Four Mile project wins prestigious AMEC award

Australia’s mining and exploration industry gathered to celebrate the end of a tumultuous year and recognise the work of their peers at The Association of Mining & Exploration Companies’ (AMEC) End of Year Gala Dinner. Among the 190 guests were dignitaries including the Japanese Consul-General Mr Torao Sato, WA Mines and Petroleum Minister Norman Moore, Tom Kenyon MP representing the SA Minister for Mineral Resources Development Paul Holloway and Federal Resources Minister Martin Ferguson, who delivered a frank key-note speech on Australia’s resources sector.

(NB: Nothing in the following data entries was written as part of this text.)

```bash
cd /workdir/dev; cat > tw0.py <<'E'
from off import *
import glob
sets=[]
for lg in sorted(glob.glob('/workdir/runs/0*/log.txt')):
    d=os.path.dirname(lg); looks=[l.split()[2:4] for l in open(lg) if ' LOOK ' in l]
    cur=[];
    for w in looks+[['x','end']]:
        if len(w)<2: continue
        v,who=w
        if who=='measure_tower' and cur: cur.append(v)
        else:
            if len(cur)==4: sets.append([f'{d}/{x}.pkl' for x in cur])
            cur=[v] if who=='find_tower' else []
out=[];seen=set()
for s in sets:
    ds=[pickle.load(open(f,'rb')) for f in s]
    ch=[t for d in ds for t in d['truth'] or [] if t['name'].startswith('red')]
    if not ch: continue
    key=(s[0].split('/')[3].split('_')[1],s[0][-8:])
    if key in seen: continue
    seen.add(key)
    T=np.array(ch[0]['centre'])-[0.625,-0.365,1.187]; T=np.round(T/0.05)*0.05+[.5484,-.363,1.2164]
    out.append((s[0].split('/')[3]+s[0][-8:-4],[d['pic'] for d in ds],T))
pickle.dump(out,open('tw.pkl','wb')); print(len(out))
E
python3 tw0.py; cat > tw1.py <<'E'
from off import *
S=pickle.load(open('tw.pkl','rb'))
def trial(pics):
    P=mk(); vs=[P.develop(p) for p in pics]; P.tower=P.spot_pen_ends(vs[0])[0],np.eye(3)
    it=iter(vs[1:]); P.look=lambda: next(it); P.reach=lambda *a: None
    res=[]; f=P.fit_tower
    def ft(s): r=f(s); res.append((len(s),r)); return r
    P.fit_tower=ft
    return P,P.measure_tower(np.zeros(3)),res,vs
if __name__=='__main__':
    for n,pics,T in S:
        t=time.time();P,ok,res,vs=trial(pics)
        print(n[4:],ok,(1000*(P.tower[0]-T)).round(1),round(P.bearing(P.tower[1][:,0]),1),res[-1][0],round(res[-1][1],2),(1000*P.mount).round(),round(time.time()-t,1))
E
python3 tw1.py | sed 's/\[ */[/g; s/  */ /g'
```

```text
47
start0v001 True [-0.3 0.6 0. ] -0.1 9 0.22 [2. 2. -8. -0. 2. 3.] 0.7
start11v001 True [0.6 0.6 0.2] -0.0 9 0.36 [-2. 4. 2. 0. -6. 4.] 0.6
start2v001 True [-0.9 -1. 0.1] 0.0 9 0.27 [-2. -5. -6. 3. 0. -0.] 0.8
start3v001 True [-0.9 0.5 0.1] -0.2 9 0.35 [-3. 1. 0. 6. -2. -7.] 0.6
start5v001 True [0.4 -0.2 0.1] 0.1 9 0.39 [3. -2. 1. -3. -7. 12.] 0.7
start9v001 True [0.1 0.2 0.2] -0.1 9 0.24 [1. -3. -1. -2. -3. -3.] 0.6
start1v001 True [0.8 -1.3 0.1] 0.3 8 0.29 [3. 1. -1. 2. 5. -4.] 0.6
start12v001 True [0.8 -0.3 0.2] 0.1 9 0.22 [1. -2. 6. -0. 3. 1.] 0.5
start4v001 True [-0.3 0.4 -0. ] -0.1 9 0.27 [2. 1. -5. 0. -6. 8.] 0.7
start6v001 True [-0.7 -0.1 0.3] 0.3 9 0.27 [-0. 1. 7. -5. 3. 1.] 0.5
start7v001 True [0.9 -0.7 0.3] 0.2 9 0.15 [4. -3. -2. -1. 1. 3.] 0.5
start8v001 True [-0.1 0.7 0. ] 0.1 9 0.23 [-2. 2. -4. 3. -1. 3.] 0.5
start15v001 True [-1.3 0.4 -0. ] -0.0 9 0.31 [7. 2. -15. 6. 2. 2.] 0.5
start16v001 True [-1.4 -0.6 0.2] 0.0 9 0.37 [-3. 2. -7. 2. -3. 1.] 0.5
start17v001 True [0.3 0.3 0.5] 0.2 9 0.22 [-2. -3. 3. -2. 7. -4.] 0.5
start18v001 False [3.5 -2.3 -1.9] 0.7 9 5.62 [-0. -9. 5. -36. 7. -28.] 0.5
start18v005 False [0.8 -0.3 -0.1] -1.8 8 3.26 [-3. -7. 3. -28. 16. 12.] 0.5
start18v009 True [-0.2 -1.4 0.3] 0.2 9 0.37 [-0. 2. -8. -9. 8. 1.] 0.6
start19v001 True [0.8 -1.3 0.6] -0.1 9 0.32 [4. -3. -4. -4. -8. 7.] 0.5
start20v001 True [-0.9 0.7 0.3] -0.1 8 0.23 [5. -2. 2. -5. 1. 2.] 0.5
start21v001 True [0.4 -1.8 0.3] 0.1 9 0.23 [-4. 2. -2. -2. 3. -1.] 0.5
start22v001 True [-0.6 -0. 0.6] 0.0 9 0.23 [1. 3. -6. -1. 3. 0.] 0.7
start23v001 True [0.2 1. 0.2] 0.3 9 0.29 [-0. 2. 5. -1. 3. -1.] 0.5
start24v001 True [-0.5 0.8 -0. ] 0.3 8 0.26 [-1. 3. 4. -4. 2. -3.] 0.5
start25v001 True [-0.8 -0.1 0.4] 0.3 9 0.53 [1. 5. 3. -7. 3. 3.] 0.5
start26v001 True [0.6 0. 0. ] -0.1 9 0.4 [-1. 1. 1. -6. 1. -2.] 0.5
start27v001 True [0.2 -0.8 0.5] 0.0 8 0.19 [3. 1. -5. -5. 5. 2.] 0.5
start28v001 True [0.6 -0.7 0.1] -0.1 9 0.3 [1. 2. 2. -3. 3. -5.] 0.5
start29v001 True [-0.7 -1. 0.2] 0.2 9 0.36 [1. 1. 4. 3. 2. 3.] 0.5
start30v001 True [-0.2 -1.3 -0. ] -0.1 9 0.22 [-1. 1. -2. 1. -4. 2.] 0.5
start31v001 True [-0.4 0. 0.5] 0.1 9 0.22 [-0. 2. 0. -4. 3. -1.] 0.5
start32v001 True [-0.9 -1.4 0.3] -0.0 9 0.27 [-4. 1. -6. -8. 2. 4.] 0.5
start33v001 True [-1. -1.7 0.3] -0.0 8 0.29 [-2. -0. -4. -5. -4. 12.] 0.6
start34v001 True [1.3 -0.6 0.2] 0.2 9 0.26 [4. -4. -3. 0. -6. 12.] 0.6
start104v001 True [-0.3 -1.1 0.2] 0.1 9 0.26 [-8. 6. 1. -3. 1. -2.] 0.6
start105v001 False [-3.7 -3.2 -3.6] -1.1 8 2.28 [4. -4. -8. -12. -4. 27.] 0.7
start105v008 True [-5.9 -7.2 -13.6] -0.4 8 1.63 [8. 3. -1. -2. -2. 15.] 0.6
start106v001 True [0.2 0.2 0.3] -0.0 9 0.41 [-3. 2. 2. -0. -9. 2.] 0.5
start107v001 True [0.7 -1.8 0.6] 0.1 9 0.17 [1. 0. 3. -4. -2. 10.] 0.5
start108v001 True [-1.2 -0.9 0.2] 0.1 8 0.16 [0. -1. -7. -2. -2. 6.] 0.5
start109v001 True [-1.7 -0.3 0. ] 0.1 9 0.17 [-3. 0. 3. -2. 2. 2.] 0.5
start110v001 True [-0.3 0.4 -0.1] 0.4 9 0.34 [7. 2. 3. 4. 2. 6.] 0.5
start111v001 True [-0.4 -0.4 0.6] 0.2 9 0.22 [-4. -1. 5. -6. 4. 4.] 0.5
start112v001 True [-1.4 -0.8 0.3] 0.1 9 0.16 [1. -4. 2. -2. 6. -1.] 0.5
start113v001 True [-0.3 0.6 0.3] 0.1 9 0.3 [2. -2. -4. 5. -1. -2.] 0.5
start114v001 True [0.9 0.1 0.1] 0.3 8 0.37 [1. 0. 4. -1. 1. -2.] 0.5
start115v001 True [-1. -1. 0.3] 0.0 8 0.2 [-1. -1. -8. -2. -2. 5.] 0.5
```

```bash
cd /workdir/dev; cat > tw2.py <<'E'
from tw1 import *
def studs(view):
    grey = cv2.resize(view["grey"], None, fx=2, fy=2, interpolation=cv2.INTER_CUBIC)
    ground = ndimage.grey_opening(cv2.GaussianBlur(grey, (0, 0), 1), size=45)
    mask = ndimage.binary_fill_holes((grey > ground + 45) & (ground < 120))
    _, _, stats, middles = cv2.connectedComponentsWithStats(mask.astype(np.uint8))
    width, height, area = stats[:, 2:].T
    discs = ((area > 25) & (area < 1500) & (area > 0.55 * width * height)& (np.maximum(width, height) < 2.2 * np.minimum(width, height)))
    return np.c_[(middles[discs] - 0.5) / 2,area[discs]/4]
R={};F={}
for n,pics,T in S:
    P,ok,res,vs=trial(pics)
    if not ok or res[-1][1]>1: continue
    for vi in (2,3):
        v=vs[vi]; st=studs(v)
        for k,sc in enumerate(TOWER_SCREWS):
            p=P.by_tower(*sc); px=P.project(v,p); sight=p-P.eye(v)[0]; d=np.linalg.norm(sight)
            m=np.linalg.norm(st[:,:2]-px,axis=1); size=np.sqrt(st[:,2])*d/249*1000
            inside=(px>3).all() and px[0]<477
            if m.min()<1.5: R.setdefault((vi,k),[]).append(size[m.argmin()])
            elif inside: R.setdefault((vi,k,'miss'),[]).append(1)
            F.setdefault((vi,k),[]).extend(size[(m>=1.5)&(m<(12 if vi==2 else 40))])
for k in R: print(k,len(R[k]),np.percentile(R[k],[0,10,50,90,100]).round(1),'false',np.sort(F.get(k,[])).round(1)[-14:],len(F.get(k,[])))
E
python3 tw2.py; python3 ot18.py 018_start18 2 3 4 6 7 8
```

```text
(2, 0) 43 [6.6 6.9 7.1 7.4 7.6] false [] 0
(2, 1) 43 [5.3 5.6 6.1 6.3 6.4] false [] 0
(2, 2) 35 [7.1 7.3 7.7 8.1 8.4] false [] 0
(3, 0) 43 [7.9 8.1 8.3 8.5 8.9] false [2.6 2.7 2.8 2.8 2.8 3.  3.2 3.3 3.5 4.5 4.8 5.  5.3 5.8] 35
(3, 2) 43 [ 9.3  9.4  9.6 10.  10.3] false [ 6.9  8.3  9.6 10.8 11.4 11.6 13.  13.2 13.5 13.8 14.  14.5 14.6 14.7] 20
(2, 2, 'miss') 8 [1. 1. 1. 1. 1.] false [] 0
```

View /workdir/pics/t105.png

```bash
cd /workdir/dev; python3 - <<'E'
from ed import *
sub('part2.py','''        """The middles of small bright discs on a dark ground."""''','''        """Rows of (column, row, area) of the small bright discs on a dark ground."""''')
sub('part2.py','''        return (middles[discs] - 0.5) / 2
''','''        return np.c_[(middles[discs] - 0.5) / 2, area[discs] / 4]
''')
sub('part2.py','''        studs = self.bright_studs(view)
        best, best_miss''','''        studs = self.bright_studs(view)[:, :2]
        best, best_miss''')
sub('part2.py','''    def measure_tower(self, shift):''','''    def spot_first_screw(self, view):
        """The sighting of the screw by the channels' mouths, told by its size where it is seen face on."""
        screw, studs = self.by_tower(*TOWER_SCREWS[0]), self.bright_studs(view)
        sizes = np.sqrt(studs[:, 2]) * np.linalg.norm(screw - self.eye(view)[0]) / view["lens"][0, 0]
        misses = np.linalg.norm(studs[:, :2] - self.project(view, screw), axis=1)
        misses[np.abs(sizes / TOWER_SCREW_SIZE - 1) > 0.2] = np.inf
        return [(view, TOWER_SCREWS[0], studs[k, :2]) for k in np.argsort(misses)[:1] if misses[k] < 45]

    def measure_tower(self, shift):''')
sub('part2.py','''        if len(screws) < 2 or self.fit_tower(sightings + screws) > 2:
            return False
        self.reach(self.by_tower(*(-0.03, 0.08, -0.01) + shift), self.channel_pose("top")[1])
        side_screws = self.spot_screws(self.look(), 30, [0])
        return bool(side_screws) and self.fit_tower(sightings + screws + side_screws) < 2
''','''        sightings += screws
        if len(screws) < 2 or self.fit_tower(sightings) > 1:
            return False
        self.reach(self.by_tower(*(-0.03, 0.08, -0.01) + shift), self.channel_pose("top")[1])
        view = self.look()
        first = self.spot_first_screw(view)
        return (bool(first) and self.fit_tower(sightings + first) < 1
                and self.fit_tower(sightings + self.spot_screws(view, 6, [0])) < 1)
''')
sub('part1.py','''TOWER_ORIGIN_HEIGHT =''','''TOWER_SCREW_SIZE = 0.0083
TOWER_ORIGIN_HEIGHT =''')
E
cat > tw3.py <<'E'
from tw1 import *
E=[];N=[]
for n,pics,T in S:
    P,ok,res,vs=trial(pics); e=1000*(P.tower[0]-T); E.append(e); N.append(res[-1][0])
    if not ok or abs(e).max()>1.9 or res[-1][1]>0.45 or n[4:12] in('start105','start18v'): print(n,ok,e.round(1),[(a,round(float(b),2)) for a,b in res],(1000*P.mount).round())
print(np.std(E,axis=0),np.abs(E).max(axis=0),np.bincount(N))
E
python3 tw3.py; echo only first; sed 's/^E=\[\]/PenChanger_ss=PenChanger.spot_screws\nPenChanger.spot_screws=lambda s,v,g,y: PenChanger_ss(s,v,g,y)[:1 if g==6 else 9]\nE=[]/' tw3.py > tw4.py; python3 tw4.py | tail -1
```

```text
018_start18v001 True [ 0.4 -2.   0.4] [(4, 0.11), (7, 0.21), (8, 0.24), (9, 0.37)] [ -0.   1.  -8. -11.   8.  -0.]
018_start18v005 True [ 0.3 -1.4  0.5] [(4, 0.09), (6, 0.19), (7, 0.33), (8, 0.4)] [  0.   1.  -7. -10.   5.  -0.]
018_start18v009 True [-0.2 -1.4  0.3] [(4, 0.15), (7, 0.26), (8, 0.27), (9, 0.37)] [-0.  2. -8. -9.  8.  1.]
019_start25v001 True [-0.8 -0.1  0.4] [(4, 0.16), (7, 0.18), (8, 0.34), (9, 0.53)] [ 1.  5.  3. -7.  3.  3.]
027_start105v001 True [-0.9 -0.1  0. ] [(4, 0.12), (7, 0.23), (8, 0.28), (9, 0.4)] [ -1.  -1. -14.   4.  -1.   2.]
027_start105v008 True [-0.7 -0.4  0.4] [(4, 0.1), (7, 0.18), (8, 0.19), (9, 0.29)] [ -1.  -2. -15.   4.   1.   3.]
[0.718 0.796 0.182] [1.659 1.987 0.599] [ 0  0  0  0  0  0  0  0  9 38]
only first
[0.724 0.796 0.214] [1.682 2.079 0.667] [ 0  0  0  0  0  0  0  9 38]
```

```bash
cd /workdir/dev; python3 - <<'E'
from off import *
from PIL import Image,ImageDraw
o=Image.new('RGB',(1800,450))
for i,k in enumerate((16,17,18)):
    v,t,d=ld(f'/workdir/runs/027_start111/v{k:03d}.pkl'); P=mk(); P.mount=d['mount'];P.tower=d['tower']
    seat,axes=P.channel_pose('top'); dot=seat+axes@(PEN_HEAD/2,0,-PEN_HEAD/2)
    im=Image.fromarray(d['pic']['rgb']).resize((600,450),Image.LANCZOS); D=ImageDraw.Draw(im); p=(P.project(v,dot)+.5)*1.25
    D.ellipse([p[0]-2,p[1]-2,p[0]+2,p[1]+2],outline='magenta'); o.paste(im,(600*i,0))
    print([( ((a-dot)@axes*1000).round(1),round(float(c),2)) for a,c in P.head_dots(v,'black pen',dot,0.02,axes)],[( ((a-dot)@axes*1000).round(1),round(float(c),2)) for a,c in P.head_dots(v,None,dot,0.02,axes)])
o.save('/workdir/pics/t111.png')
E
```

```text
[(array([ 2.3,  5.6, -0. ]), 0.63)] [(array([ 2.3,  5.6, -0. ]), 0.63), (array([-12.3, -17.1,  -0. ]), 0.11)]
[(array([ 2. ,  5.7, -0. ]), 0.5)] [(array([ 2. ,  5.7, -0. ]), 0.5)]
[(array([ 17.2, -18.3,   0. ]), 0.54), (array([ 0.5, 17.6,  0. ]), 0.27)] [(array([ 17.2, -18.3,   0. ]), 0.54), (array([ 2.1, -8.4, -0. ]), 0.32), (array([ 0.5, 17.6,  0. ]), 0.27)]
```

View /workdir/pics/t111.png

In his address Minister Ferguson acknowledged the challenges facing the sector, re-asserted his Government’s election promise to implement a Flow-Through-Shares scheme and congratulated the WA Government for overturning the previous administration’s ban on uranium mining.

The Minister also presented the prestigious AMEC 2008 Teck Prospector of the Year Award to David Brunt, Geoffrey McConachy and Andrea Marsland Smith for their work in discovering the Four Mile uranium deposit located 550 km north of Adelaide, South Australia. AMEC Chief Executive Officer Simon Bennison said the award recognised a special mix of technical and scientific excellence, innovation, persistence and outstanding leadership.

“The combination of personal and technical qualities recognised by the Prospector of the Year Award is indicative of the very essence of a successful exploration team,” Bennison said. “Exploring Australia for mineral deposits requires solid science, gut instinct and no end of personal determination. It is not well understood by the general public that explorers make many personal sacrifices and expose themselves to significant risk in order to uncover a viable find.

“As well as rewarding individual excellence, the AMEC Teck Prospector of the Year Award highlights the critical importance exploration plays in Australia’s long term social and economic well-being. Exploration is the first step in a long process that eventually delivers thousands of jobs and billions of dollars of royalties to the whole Australian community. Without exploration today, the tax burden for future generations will most certainly increase.

“AMEC congratulates the winners of the AMEC 2008 TECK Prospector of the Year Award and all those involved in exploring for a better future,” Bennison said.